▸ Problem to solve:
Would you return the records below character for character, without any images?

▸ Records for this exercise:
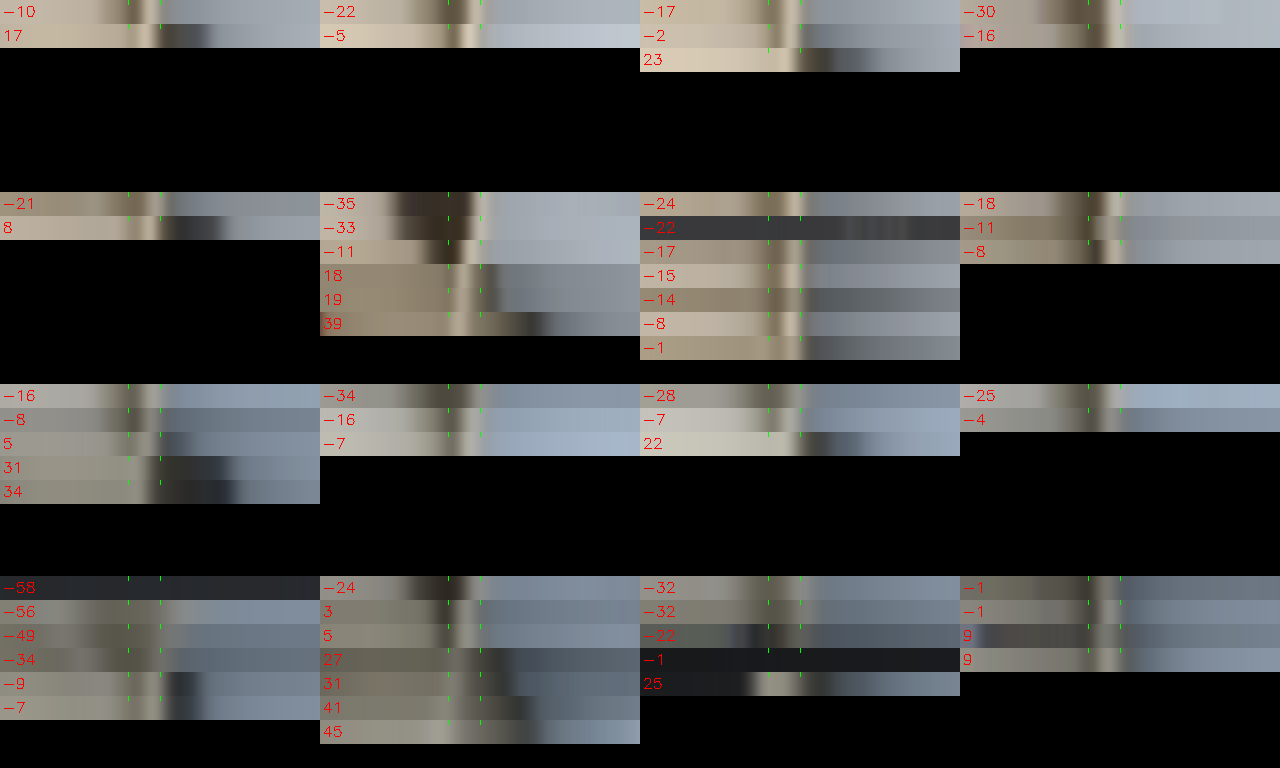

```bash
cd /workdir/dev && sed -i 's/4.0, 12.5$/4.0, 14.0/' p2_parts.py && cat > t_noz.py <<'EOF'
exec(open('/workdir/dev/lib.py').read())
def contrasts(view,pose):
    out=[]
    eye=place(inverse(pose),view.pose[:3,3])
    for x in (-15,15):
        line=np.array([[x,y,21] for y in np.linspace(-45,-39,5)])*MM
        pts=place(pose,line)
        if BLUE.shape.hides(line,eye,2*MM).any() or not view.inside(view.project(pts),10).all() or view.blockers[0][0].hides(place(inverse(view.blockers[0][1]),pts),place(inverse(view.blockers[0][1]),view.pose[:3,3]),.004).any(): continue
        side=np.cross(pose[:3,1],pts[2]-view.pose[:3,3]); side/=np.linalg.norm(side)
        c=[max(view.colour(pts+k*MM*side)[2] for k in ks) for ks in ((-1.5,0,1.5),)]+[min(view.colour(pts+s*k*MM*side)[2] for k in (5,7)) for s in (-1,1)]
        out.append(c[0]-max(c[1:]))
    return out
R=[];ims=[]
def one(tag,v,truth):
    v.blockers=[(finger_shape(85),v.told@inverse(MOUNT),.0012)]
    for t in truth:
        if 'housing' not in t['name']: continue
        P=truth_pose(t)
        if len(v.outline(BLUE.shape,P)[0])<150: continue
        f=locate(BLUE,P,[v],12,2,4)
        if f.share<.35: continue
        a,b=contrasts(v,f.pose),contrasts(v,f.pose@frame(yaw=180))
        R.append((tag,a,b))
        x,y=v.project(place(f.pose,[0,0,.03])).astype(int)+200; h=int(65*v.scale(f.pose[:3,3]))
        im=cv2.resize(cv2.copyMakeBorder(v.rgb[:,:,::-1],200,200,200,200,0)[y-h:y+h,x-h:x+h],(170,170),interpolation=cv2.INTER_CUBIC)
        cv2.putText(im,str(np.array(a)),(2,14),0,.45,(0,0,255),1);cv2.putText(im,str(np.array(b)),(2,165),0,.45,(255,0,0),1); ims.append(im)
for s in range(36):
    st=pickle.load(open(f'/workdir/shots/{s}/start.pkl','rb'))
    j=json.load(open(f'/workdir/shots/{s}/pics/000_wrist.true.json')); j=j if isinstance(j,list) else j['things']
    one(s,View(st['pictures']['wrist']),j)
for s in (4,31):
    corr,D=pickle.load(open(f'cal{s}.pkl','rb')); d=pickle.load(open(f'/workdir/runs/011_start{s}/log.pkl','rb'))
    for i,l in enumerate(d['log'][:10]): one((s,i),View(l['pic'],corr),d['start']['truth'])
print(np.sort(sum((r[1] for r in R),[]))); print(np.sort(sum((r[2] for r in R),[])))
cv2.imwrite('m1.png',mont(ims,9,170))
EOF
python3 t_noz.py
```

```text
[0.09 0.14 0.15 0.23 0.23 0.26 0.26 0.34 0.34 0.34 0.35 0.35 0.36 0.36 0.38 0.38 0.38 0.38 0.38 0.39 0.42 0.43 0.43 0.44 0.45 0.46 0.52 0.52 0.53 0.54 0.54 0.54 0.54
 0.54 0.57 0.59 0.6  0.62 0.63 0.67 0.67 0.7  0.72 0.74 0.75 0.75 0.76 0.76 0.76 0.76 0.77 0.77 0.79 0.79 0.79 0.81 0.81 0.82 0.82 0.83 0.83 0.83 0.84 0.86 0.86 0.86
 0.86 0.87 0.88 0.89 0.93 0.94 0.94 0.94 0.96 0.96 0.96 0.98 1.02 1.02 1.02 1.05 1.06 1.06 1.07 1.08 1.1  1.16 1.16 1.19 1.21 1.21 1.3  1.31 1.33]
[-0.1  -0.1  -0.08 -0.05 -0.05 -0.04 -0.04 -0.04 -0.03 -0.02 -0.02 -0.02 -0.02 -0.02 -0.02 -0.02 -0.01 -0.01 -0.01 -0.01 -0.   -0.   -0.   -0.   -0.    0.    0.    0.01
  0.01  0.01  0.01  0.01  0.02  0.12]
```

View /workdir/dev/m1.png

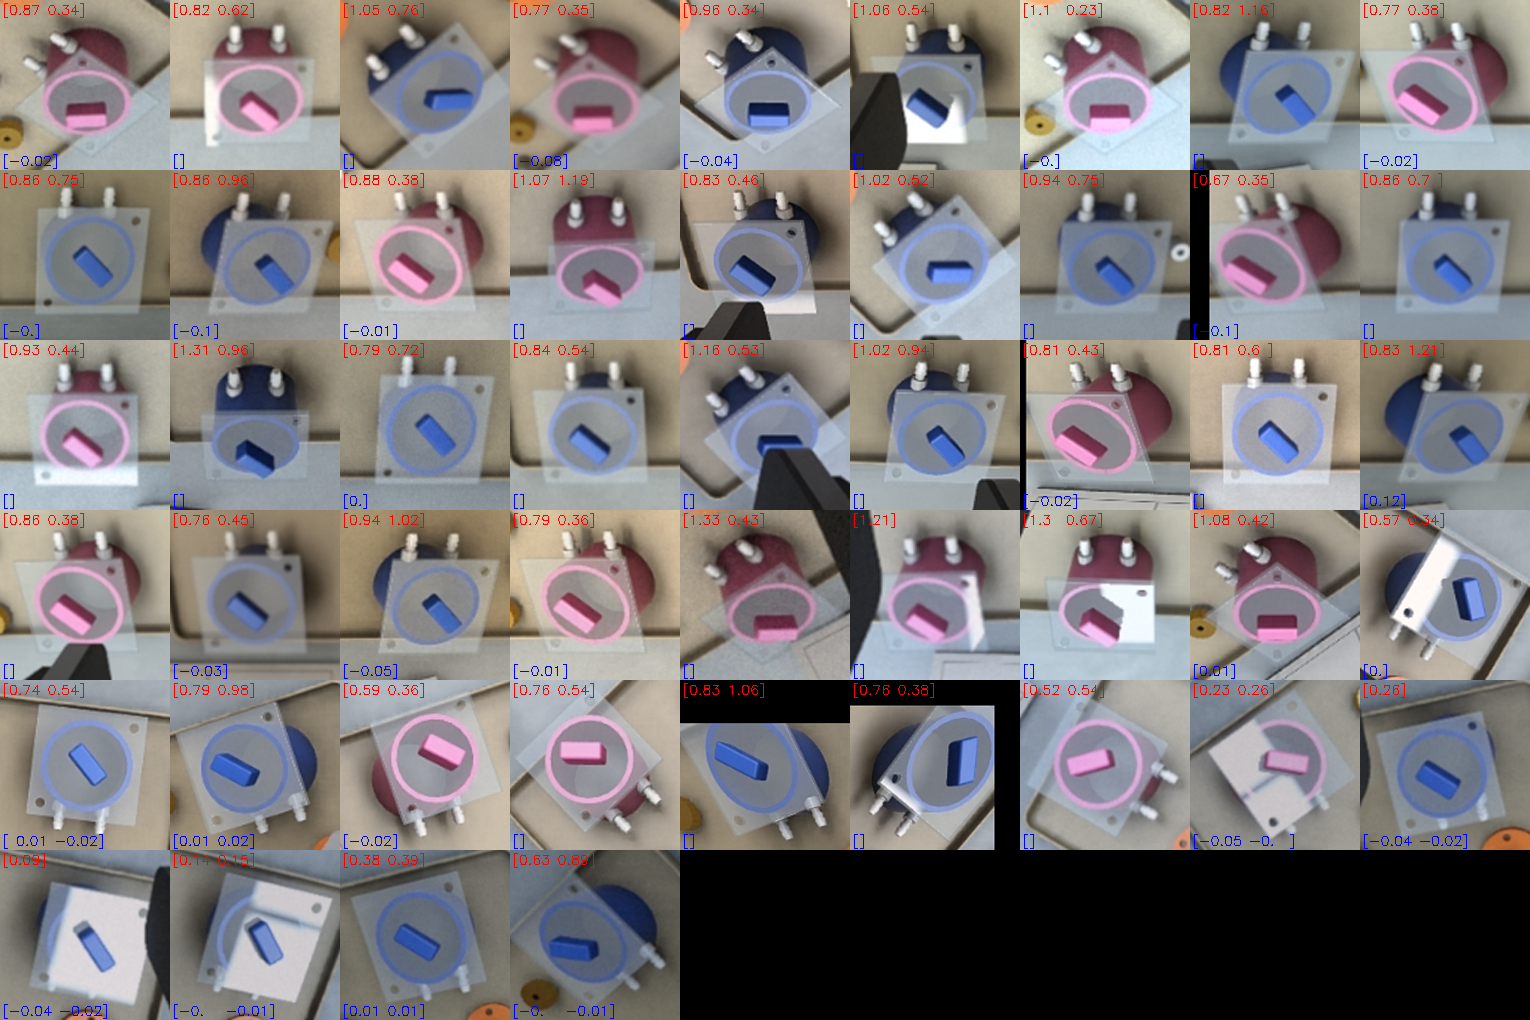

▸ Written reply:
```bash
cd /workdir/dev && sed -i 's/4.0, 12.5$/4.0, 14.0/' p2_parts.py && cat > t_noz.py <<'EOF'
exec(open('/workdir/dev/lib.py').read())
def contrasts(view,pose):
    out=[]
    eye=place(inverse(pose),view.pose[:3,3])
    for x in (-15,15):
        line=np.array([[x,y,21] for y in np.linspace(-45,-39,5)])*MM
        pts=place(pose,line)
        if BLUE.shape.hides(line,eye,2*MM).any() or not view.inside(view.project(pts),10).all() or view.blockers[0][0].hides(place(inverse(view.blockers[0][1]),pts),place(inverse(view.blockers[0][1]),view.pose[:3,3]),.004).any(): continue
        side=np.cross(pose[:3,1],pts[2]-view.pose[:3,3]); side/=np.linalg.norm(side)
        c=[max(view.colour(pts+k*MM*side)[2] for k in ks) for ks in ((-1.5,0,1.5),)]+[min(view.colour(pts+s*k*MM*side)[2] for k in (5,7)) for s in (-1,1)]
        out.append(c[0]-max(c[1:]))
    return out
R=[];ims=[]
def one(tag,v,truth):
    v.blockers=[(finger_shape(85),v.told@inverse(MOUNT),.0012)]
    for t in truth:
        if 'housing' not in t['name']: continue
        P=truth_pose(t)
        if len(v.outline(BLUE.shape,P)[0])<150: continue
        f=locate(BLUE,P,[v],12,2,4)
        if f.share<.35: continue
        a,b=contrasts(v,f.pose),contrasts(v,f.pose@frame(yaw=180))
        R.append((tag,a,b))
        x,y=v.project(place(f.pose,[0,0,.03])).astype(int)+200; h=int(65*v.scale(f.pose[:3,3]))
        im=cv2.resize(cv2.copyMakeBorder(v.rgb[:,:,::-1],200,200,200,200,0)[y-h:y+h,x-h:x+h],(170,170),interpolation=cv2.INTER_CUBIC)
        cv2.putText(im,str(np.array(a)),(2,14),0,.45,(0,0,255),1);cv2.putText(im,str(np.array(b)),(2,165),0,.45,(255,0,0),1); ims.append(im)
for s in range(36):
    st=pickle.load(open(f'/workdir/shots/{s}/start.pkl','rb'))
    j=json.load(open(f'/workdir/shots/{s}/pics/000_wrist.true.json')); j=j if isinstance(j,list) else j['things']
    one(s,View(st['pictures']['wrist']),j)
for s in (4,31):
    corr,D=pickle.load(open(f'cal{s}.pkl','rb')); d=pickle.load(open(f'/workdir/runs/011_start{s}/log.pkl','rb'))
    for i,l in enumerate(d['log'][:10]): one((s,i),View(l['pic'],corr),d['start']['truth'])
print(np.sort(sum((r[1] for r in R),[]))); print(np.sort(sum((r[2] for r in R),[])))
cv2.imwrite('m1.png',mont(ims,9,170))
EOF
python3 t_noz.py
```

```text
[0.09 0.14 0.15 0.23 0.23 0.26 0.26 0.34 0.34 0.34 0.35 0.35 0.36 0.36 0.38 0.38 0.38 0.38 0.38 0.39 0.42 0.43 0.43 0.44 0.45 0.46 0.52 0.52 0.53 0.54 0.54 0.54 0.54
 0.54 0.57 0.59 0.6  0.62 0.63 0.67 0.67 0.7  0.72 0.74 0.75 0.75 0.76 0.76 0.76 0.76 0.77 0.77 0.79 0.79 0.79 0.81 0.81 0.82 0.82 0.83 0.83 0.83 0.84 0.86 0.86 0.86
 0.86 0.87 0.88 0.89 0.93 0.94 0.94 0.94 0.96 0.96 0.96 0.98 1.02 1.02 1.02 1.05 1.06 1.06 1.07 1.08 1.1  1.16 1.16 1.19 1.21 1.21 1.3  1.31 1.33]
[-0.1  -0.1  -0.08 -0.05 -0.05 -0.04 -0.04 -0.04 -0.03 -0.02 -0.02 -0.02 -0.02 -0.02 -0.02 -0.02 -0.01 -0.01 -0.01 -0.01 -0.   -0.   -0.   -0.   -0.    0.    0.    0.01
  0.01  0.01  0.01  0.01  0.02  0.12]
```

View /workdir/dev/m1.png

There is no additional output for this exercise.